Construction work.
This word has always populated my imagination, my father talking about his coming and going to the construction work (works) while preparing the snack for me and my brother before leaving us at school early in the morning.
This word “materiality” taught me to see the city of São Paulo and all the others that I have ever stepped on; we know that each profession has its vocabulary and I learned from an early age that of the CONSTRUCTION WORK – this applied teaching was perhaps my father attempting to enchant me and make me become an engineer or an architect; it did not work, I became an anthropologist.
Ironically, 20 years later I am part of the curatorship of the 13th International Architecture Biennale of São Paulo.
The world goes around, yes, nothing is luck, everything is devotion and work.
CONSTRUCTION WORK
Excavators, jackhammers, BobCats, electric saws, grout, cement, dust, lots of dust and noise.
More and more men, helmets with labeled with functions, names, and nicknames, water and land in many states.
These men leaving the construction site, the smell of lavender, the smell of roses, hair combed back, the light shining on their bodies at the end of the day, a wind coming in and shaking their shirt, something to refresh, after so much dust.

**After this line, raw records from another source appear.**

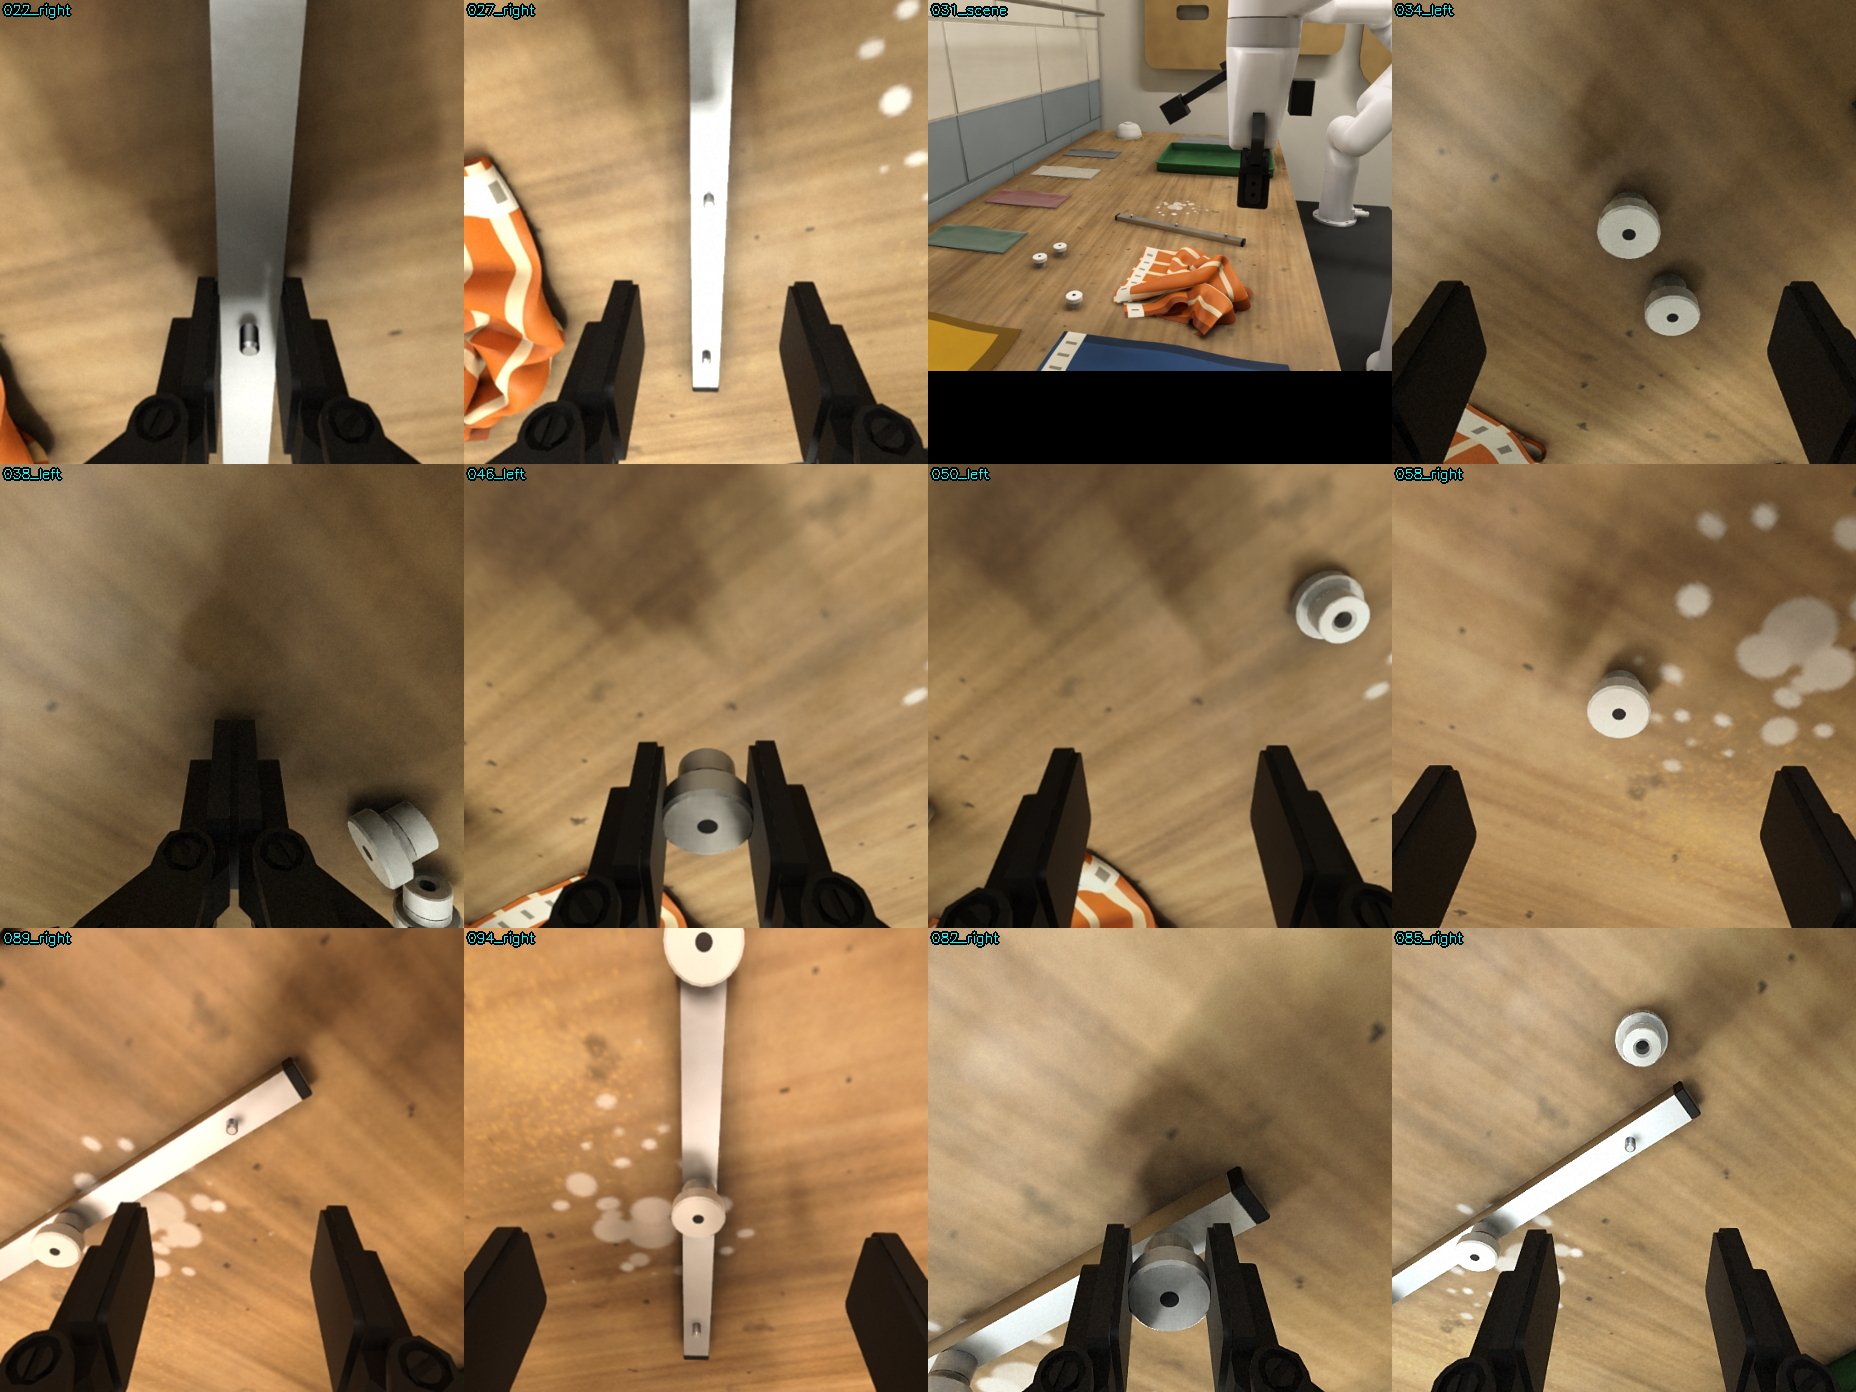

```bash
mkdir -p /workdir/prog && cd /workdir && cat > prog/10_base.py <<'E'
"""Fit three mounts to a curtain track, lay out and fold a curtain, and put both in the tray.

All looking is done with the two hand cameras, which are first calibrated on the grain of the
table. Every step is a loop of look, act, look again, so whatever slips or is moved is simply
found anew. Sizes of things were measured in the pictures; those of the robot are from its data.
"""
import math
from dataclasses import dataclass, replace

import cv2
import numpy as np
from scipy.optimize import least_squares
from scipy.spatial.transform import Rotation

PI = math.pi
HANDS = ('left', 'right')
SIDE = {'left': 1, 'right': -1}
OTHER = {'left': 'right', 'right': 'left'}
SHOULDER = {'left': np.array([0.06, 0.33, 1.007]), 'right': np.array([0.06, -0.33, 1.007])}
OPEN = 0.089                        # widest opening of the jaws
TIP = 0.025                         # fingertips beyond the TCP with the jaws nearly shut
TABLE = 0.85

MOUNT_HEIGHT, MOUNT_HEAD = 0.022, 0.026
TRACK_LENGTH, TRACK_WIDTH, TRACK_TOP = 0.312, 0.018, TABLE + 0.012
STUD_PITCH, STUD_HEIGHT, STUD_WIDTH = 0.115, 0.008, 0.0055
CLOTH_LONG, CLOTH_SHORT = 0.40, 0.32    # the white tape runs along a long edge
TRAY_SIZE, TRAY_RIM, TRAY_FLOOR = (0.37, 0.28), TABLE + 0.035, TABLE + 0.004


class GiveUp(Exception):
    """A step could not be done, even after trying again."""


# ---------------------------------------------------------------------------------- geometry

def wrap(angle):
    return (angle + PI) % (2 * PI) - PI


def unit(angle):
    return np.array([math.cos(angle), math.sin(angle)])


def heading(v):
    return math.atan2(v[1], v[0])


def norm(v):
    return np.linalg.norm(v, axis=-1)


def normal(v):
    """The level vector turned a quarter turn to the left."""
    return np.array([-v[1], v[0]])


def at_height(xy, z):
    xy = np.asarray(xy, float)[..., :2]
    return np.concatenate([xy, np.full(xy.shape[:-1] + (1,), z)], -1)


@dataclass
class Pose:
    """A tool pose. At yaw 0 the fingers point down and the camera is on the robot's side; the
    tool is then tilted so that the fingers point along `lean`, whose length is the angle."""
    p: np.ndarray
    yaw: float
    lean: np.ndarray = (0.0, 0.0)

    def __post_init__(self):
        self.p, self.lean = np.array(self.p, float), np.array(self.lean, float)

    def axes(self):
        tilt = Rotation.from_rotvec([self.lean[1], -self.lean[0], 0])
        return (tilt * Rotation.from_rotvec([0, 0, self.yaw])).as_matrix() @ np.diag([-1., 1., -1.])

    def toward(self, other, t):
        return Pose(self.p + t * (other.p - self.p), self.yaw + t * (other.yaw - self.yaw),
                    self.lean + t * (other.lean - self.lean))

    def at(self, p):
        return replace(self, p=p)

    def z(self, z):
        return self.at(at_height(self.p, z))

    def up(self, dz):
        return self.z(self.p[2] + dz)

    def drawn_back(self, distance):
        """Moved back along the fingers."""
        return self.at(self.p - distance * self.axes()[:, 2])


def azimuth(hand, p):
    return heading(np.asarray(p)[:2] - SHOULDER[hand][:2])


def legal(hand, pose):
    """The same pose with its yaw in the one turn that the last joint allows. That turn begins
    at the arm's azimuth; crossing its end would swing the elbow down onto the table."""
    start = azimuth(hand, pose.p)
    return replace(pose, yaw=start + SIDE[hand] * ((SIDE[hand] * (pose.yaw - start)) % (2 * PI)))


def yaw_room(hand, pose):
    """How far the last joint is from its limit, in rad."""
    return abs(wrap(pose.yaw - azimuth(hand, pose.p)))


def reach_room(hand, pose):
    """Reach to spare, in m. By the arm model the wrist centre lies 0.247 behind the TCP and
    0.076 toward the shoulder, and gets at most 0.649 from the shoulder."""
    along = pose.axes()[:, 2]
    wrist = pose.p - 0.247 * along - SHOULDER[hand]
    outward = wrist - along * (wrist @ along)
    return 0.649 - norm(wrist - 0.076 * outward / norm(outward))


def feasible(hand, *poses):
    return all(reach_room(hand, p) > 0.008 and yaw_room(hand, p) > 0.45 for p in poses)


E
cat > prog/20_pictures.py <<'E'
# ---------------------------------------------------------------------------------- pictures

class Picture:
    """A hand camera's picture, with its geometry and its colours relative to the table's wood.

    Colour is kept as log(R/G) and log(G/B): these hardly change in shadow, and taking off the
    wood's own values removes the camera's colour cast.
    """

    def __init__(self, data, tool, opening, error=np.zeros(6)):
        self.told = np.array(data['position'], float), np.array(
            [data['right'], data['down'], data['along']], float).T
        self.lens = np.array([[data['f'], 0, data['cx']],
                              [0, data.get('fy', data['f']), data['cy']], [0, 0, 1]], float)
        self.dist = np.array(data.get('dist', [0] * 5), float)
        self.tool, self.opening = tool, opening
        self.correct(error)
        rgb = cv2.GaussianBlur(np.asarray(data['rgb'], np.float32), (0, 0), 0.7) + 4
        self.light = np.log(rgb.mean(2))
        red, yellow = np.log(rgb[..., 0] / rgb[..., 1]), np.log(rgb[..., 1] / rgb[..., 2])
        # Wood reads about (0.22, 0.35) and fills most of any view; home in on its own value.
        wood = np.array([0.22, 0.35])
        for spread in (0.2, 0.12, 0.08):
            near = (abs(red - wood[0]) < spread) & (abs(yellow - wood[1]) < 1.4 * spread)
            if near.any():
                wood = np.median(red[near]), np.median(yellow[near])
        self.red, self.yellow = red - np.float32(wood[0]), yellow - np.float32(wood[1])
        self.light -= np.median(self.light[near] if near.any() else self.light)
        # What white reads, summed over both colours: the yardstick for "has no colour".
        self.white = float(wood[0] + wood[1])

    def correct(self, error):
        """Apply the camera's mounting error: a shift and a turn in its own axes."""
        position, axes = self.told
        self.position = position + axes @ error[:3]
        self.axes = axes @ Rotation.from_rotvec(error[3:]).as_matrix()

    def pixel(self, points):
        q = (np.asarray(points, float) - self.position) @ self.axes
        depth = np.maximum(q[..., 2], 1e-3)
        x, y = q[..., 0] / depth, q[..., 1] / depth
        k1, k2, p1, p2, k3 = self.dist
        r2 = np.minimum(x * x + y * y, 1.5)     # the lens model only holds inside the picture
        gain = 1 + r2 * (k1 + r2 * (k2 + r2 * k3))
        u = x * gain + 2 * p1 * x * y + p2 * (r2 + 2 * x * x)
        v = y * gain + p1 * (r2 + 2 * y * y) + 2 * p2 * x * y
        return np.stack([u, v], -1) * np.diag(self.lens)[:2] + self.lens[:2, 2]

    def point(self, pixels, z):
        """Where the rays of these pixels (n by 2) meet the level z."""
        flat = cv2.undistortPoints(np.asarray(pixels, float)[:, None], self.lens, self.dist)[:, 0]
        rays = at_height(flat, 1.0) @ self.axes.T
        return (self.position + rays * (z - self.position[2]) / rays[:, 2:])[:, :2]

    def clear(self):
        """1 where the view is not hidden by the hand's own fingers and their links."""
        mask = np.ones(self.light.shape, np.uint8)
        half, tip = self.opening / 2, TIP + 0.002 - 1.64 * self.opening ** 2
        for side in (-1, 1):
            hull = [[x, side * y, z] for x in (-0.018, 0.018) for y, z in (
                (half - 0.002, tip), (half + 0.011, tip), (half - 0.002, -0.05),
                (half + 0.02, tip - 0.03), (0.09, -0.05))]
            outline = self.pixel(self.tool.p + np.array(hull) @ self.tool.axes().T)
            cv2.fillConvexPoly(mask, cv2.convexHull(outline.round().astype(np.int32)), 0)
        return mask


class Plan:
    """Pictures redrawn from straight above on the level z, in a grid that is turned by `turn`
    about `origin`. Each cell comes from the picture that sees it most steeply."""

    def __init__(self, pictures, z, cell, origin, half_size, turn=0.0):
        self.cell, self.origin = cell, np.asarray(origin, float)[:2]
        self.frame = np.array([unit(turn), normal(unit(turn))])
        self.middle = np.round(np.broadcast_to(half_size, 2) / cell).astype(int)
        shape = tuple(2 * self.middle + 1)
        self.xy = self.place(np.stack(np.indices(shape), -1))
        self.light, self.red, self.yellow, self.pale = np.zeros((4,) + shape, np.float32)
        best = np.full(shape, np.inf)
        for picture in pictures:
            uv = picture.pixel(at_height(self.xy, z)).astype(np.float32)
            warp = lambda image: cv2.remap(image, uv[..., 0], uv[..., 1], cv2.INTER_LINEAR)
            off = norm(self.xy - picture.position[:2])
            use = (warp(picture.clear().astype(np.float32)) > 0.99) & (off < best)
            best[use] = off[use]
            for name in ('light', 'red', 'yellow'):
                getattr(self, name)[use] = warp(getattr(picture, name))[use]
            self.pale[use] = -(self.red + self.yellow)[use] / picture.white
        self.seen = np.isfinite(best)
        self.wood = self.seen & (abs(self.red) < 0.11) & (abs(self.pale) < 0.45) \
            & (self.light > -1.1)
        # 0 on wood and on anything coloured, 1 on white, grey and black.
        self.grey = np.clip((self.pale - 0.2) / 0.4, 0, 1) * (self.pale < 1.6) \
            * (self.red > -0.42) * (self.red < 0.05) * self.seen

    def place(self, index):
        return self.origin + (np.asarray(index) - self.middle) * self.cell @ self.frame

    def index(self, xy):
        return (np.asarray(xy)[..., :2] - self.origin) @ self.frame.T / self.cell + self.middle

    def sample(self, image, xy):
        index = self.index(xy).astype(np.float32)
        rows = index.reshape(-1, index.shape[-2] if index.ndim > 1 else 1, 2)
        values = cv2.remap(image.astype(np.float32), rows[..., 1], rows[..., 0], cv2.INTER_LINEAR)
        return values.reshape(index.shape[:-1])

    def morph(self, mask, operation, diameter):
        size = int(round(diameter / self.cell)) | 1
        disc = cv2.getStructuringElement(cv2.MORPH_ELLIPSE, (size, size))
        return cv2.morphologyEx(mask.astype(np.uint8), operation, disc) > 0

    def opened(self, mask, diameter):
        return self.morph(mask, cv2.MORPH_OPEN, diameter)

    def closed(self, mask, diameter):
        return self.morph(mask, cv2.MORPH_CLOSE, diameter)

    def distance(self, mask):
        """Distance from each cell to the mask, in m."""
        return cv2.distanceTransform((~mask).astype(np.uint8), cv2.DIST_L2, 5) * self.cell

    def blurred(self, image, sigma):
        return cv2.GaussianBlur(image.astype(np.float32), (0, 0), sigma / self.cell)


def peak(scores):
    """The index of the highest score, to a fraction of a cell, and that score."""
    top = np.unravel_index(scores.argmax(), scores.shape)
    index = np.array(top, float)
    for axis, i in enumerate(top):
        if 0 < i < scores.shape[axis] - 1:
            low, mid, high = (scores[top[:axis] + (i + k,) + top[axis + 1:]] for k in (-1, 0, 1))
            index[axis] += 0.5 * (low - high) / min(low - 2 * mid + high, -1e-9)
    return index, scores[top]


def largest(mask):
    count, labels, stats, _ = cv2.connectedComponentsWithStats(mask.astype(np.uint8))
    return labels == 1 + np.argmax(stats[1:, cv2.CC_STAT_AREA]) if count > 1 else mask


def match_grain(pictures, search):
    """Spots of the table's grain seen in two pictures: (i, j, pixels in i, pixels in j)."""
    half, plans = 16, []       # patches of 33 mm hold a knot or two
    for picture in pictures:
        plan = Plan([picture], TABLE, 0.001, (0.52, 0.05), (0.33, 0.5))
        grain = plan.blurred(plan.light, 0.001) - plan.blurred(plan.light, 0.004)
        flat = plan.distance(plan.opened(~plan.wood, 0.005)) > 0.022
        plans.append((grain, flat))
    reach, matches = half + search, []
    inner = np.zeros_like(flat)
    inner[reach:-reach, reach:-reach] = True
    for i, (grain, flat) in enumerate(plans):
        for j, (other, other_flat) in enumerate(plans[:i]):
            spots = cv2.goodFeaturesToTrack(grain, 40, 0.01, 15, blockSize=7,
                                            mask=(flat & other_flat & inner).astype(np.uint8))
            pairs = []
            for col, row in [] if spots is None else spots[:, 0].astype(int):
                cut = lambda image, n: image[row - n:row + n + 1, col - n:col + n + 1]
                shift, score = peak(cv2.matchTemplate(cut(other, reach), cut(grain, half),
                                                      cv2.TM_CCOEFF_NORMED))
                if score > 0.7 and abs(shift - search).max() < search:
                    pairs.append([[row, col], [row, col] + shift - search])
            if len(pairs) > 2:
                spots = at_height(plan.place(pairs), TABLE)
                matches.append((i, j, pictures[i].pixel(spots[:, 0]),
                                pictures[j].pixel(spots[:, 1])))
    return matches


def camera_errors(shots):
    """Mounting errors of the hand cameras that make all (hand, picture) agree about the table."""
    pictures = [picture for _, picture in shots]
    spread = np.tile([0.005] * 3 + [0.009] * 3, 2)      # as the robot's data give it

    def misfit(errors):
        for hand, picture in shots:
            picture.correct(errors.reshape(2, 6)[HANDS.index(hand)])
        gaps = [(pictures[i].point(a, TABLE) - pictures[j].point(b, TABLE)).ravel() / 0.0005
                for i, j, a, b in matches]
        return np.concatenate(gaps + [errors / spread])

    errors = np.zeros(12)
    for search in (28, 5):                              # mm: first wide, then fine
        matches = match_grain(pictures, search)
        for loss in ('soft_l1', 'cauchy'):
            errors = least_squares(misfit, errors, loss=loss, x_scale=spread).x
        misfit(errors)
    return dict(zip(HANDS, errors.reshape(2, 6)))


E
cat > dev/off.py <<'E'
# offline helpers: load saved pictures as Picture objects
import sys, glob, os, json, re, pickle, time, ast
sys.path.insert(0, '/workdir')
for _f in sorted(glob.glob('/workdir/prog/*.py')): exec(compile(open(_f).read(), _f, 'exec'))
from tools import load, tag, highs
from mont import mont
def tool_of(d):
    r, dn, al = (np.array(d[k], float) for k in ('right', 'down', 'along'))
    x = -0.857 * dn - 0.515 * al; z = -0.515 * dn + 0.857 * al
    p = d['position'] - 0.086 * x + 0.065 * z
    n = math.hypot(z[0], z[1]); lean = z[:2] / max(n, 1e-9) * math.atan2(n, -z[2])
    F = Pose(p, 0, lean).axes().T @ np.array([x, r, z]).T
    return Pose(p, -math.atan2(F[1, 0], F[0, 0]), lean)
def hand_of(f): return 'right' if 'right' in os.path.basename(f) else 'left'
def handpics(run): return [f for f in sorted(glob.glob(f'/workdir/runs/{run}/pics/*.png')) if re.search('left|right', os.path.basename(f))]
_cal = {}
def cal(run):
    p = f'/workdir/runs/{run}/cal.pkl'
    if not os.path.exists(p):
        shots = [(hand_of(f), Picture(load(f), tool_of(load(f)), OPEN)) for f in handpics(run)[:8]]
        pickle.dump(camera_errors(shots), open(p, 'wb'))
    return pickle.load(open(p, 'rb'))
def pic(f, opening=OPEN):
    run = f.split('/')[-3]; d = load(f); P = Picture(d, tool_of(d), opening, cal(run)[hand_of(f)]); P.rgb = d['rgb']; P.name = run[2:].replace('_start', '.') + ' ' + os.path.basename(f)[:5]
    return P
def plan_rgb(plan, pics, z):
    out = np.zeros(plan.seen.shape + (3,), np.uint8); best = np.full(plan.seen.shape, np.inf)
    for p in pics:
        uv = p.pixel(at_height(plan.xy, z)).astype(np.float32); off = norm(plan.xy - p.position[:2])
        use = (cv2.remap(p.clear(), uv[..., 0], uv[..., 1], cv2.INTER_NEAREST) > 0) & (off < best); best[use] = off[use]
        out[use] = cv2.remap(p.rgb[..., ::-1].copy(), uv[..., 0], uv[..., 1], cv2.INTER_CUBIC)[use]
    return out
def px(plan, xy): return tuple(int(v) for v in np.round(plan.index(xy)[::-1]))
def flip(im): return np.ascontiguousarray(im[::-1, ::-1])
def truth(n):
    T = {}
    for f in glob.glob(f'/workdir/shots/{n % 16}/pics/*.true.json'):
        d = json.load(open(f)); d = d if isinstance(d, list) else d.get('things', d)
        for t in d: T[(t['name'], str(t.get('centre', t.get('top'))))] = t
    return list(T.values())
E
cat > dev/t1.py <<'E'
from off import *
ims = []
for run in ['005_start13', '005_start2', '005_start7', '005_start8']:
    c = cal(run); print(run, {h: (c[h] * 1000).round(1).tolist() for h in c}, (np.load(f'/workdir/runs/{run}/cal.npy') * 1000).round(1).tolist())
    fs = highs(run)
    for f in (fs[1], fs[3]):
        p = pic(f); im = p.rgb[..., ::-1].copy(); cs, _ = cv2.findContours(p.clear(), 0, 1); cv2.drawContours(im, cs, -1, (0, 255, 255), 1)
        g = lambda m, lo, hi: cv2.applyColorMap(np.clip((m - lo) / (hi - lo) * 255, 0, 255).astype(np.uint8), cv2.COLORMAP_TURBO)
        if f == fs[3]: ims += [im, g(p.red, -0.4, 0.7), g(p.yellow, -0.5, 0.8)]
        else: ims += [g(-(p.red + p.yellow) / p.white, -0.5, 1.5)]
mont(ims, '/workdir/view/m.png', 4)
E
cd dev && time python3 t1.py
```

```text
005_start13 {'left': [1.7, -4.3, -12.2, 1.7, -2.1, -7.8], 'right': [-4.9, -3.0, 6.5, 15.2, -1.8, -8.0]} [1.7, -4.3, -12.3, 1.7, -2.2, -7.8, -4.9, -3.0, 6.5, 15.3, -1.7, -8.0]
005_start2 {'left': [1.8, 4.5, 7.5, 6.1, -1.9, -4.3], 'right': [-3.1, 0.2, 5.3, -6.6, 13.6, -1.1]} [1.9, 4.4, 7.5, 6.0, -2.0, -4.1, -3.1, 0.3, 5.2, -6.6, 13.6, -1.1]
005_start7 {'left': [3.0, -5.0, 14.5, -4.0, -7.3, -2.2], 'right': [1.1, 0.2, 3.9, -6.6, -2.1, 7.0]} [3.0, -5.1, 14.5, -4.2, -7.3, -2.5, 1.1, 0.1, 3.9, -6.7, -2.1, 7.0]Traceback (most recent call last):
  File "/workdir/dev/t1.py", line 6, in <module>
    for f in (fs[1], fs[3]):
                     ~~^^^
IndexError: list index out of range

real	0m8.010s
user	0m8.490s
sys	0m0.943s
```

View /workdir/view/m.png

Between construction works, there was one that lasted for years and years and transformed my father in a way that I had never seen or caused something that I didn’t know to emerge. It took me a while to understand that this place would become Sesc May 24th.
The one of the crossroads downtown, right in that sacred territory full of stories of black movements, dances, exchanges, affections, and insurgencies. I once heard of a woman I admire that we always return to the spaces that were populated by our ancestors, my father, my great love, a black engineer stepping on, collectively producing that work.
I called that place construction work for so long that to up to day I get confused in calling it Sesc; there is in that place a vocation for encounter.
Is there a more collective enterprise than a construction?